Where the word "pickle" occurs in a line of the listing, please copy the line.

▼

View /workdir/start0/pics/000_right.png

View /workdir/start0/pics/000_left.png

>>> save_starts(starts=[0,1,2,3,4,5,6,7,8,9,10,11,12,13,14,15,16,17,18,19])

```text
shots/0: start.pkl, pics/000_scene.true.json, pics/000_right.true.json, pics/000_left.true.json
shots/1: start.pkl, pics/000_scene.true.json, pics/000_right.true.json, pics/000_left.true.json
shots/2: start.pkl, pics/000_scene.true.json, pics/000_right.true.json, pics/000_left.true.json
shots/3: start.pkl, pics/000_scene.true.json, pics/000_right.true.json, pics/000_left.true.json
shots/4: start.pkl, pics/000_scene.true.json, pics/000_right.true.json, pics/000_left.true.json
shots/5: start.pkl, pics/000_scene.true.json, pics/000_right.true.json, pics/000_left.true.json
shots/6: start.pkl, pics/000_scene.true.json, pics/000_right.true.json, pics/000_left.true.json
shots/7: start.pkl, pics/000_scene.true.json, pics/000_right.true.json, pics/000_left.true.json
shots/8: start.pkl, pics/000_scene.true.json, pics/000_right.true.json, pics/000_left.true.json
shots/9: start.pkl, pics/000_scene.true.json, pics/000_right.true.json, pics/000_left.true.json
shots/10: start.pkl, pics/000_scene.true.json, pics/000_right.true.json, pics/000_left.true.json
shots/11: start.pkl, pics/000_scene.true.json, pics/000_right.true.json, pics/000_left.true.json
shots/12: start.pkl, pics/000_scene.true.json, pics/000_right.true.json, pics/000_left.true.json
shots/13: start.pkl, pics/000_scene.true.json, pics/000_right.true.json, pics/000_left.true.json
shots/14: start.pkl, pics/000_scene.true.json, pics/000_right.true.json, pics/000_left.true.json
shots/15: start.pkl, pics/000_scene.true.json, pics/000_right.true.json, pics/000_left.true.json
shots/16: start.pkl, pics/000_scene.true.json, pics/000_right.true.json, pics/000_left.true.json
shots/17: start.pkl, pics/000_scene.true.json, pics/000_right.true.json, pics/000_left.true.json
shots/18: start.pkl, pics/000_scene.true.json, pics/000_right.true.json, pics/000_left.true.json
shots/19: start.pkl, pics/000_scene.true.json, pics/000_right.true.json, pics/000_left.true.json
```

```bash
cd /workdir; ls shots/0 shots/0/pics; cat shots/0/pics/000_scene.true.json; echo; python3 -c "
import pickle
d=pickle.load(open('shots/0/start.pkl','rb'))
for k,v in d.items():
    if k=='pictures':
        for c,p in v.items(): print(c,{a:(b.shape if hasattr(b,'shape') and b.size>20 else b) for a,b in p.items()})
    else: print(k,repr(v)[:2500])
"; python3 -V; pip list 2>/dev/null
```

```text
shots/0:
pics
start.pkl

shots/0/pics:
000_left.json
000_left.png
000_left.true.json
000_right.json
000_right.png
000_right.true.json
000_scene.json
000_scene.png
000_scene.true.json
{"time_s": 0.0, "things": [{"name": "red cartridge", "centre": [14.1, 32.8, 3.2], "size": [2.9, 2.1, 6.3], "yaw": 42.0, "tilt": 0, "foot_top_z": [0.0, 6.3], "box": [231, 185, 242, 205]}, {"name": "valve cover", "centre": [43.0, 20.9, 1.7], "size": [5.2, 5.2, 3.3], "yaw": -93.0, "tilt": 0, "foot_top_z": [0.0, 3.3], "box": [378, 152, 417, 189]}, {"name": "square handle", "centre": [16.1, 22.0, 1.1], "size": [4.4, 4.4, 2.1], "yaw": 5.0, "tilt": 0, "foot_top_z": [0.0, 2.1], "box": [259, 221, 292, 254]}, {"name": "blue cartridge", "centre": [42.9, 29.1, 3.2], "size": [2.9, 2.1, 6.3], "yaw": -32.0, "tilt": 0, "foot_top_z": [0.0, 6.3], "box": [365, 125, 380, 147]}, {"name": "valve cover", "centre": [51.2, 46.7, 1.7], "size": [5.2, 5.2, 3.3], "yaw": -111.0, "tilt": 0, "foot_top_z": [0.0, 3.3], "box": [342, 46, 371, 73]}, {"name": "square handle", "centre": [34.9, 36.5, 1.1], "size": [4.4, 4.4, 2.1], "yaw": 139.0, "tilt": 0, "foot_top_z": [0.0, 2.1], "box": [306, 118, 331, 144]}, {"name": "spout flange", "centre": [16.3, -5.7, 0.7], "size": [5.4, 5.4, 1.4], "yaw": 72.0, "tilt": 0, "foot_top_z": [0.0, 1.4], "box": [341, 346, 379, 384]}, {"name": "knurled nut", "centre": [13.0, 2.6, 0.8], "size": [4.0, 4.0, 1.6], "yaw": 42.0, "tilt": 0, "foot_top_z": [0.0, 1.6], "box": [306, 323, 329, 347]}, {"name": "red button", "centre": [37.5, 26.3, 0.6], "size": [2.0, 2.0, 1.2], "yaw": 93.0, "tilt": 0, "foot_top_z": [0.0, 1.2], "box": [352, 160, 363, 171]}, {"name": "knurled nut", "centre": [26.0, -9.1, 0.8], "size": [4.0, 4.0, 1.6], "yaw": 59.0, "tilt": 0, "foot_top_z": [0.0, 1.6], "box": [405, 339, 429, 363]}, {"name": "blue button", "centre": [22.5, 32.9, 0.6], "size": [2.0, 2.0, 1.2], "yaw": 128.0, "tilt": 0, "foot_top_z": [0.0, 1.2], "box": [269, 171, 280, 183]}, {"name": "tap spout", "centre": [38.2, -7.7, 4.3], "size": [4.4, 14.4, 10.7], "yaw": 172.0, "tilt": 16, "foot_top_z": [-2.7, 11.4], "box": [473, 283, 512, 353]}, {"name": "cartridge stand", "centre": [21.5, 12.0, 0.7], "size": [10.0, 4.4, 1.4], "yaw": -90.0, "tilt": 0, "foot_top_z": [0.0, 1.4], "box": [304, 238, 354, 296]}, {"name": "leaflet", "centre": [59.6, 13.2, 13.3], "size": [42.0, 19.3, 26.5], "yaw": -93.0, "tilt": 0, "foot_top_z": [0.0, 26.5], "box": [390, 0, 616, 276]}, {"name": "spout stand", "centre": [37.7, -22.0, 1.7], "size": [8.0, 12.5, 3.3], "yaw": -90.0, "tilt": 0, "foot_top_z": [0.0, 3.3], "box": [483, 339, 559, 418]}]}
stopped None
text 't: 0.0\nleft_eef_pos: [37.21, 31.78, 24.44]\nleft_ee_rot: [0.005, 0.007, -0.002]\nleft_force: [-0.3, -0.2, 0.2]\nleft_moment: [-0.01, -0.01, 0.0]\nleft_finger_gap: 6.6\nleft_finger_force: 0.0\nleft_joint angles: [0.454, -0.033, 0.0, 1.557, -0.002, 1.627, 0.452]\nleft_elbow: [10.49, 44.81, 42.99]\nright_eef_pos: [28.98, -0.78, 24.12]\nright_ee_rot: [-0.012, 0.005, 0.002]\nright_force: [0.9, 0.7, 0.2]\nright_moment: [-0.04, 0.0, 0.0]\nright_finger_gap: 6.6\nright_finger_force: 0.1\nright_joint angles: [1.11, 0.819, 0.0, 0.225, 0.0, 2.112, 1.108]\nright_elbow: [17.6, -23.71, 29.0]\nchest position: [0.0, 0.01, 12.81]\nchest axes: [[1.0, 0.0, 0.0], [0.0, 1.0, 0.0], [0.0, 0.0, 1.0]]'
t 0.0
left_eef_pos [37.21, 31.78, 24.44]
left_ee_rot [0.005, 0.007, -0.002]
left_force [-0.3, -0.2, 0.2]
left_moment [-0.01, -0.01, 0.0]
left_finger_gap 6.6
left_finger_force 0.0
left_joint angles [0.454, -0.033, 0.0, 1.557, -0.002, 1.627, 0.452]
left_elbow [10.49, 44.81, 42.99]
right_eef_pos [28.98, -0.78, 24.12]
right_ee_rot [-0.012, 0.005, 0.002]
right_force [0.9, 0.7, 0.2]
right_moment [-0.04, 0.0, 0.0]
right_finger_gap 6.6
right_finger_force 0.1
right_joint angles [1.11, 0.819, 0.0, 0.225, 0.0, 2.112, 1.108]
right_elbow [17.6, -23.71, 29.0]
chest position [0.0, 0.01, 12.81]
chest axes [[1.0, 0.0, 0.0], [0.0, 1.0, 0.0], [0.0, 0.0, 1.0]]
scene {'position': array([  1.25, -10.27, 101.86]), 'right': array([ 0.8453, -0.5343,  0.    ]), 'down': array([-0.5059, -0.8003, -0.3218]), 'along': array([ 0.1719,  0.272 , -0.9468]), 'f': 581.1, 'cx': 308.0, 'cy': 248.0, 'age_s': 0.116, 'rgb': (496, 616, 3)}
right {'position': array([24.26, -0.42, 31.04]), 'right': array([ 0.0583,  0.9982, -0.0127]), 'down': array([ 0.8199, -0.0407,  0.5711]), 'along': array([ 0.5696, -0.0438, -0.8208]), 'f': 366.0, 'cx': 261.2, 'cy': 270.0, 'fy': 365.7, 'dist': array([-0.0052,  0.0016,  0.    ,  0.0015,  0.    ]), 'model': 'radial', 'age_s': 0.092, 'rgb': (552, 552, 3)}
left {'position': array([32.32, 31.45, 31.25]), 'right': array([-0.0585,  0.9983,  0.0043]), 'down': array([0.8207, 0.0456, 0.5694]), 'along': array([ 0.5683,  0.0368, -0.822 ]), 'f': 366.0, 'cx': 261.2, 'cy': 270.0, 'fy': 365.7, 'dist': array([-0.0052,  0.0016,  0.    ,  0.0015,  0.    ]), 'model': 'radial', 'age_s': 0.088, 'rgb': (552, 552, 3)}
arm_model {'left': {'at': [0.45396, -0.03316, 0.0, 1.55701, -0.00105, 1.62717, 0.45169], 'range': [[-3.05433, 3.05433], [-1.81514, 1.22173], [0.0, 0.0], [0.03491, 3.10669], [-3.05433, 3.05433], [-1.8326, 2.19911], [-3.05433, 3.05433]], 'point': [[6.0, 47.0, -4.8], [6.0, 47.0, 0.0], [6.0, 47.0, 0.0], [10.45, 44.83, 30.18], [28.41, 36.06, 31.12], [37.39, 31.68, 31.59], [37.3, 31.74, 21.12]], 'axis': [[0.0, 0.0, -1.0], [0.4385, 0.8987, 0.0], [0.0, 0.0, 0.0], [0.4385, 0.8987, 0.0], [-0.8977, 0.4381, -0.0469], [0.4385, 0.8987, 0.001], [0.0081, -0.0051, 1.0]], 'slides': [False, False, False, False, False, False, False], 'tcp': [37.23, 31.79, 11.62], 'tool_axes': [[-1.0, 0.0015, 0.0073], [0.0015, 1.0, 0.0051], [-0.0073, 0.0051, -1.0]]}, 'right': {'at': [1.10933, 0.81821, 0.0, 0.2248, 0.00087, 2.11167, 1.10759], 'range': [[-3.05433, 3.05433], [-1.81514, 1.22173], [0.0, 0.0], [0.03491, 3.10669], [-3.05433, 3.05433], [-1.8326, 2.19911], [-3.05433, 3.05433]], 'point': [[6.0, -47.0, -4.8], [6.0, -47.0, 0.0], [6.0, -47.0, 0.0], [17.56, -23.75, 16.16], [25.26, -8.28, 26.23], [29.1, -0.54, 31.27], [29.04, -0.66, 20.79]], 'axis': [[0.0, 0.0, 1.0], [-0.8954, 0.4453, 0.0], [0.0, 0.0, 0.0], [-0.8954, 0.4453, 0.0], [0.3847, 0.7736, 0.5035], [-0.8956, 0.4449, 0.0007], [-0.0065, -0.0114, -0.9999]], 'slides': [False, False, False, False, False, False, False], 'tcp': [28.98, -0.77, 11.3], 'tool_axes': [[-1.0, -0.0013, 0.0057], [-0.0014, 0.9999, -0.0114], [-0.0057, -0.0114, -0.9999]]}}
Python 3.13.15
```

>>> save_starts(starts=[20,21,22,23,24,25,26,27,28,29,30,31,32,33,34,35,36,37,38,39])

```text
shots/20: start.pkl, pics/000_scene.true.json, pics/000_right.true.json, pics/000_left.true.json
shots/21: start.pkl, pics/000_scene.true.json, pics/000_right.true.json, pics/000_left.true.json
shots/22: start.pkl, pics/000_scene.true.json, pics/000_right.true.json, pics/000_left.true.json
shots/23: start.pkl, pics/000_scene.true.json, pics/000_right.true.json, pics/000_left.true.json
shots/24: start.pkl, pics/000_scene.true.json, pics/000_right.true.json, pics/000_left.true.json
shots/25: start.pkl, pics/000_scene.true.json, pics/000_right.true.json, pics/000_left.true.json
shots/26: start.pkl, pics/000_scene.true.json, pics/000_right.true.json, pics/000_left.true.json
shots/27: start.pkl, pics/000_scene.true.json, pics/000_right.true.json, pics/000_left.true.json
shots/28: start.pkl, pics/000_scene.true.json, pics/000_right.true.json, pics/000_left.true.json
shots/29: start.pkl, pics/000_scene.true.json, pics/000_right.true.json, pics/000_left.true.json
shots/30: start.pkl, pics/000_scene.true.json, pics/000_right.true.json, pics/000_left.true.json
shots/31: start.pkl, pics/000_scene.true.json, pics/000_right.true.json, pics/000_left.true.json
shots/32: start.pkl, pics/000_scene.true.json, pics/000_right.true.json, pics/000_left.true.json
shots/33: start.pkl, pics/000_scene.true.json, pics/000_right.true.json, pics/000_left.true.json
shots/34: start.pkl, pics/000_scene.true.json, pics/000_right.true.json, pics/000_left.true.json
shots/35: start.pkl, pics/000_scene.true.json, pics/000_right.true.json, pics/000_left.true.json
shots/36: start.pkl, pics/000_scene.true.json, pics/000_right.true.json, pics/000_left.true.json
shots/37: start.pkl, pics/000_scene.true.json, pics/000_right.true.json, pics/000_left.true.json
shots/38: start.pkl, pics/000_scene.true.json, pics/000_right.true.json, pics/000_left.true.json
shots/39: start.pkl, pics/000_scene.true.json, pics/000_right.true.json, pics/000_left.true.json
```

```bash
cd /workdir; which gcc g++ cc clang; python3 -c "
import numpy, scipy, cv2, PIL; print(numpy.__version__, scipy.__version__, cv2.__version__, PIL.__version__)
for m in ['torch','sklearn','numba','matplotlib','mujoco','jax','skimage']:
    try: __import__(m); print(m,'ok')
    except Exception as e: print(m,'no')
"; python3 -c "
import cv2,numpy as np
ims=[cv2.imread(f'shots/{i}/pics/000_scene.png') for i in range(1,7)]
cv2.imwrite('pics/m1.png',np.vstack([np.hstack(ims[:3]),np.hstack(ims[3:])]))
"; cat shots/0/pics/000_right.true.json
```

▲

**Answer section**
import pickle
d=pickle.load(open('shots/0/start.pkl','rb'))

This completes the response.